There are only three of us left in the square. Soldier #3 and Angry Townsperson hold hands on the other side of the gazebo. I see them as black shapes against the sunset. The clouds are distant and flat and gray. The trees barely have any green left in them. It is a beautiful scene but maybe too obvious. It announces the end too loudly.

We all, the men at least, tried to woo Soldier #3 from the first day of filming. I did my charming best over the cold cuts on the catering table to impress her. But there was Angry Townsperson. You recognize him from a TV show. He was younger then, just a kid, but you remember the cut of his jaw and now he has the broad shoulders to match. When he doesn’t shave at least twice a day, a thick growth of stubble covers his cheeks.

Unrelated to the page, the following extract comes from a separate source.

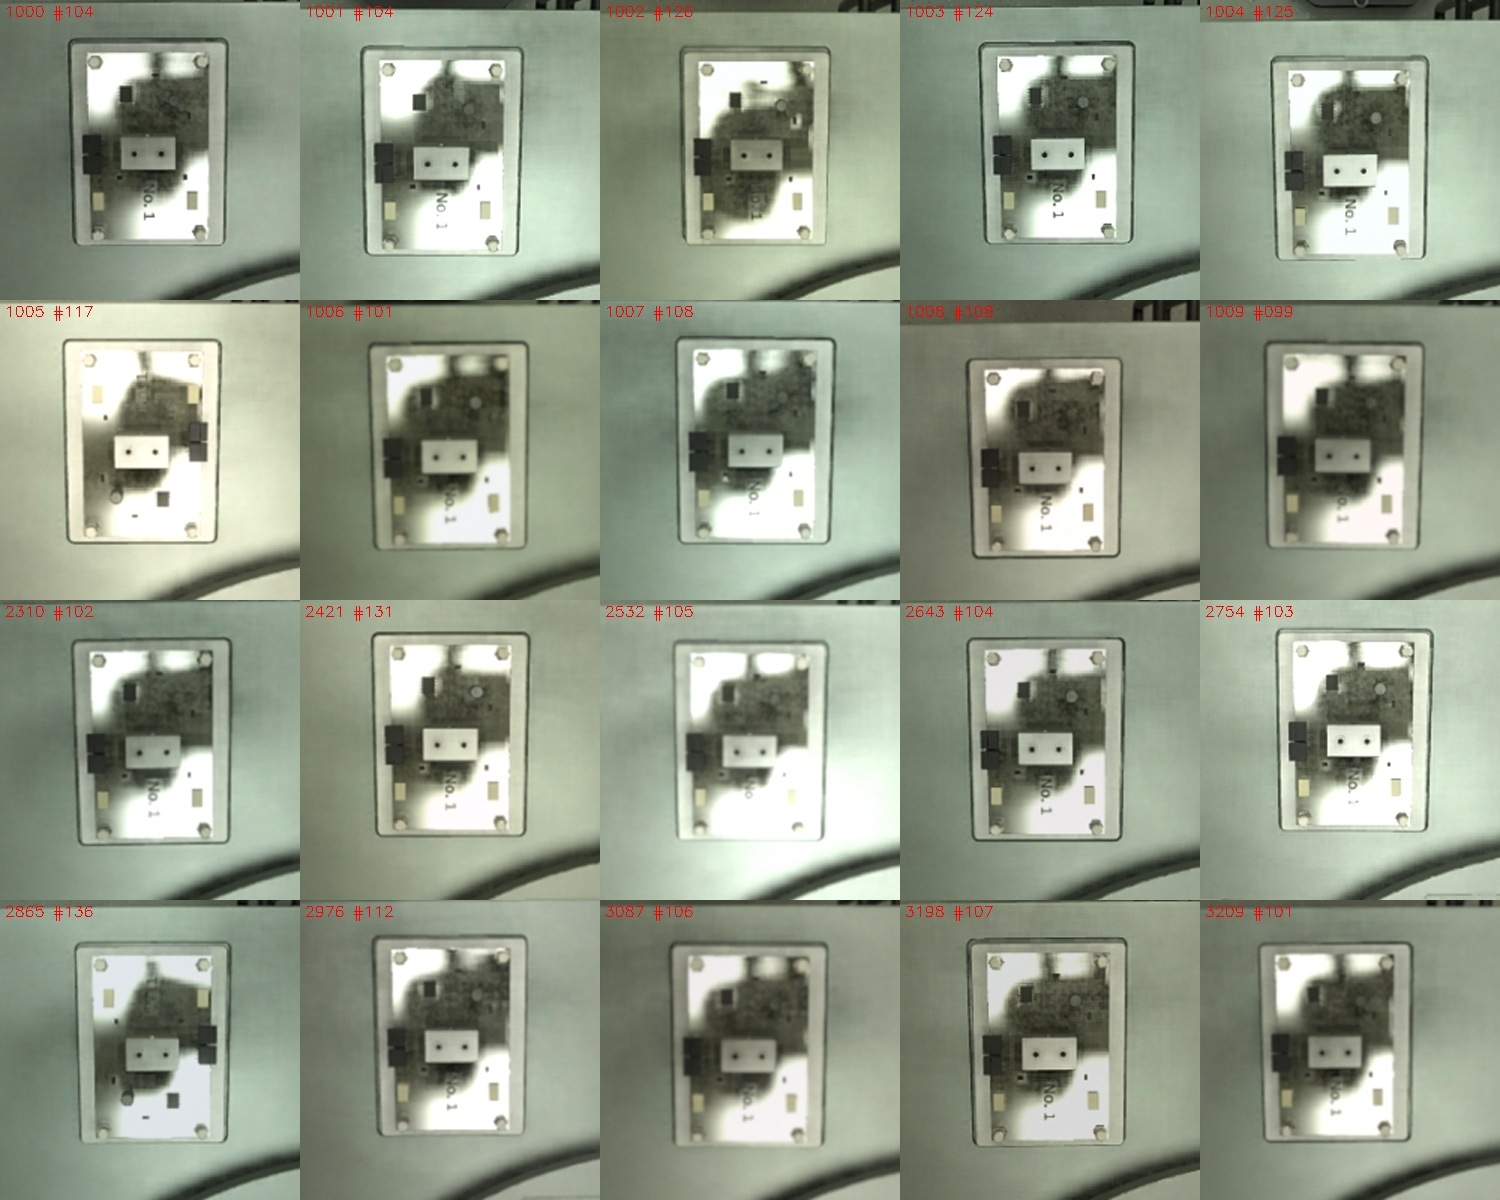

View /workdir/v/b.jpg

The sun is gone over the horizon. The shadows kick up like dust. I watch the couple leave the square, still holding hands, and for a moment I forget their names. Jen and Ryan? No, that’s not right. She is just a Soldier. He is a Townsperson, albeit an Angry one. I am a Military Officer.

The lamps flicker on in the empty park. I look down at my chest to remember my name, but I can’t read the patch in the low light. The streets are still empty. People don’t wander the streets at night in small towns. Nightlife is a phenomenon of the big city. I used to have a life there, in the city, before boot camp, before casting. It is a place that I would never have walked alone.

I round the corner and the darkness is overcome by the glow of a movie theater marquee. In mixed black and red letters it says the name of our movie. I fish money from one of the many pockets of my uniform and I buy a ticket. Inside, a zit-faced boy takes my ticket and salutes me. It seems like I have not seen a zit in forever. I salute back. It is an unfamiliar gesture. I am the highest-ranking officer in the movie, and have been, until now, on the receiving end of all salutes. My fingertips touch my eyebrow and it is unclear which part of me is feeling the other.

The theater is dark. I follow the little lights in the floor and ascend the steps. I move into the row. I sit down next to you. Now you are part of the story. You were the audience, now you are The Audience. There is no one else in the theater. It is too dark to see your face. We’ll call you #1. Audience Member #1. Don’t say anything until you’re supposed to. And never, ever look at the camera.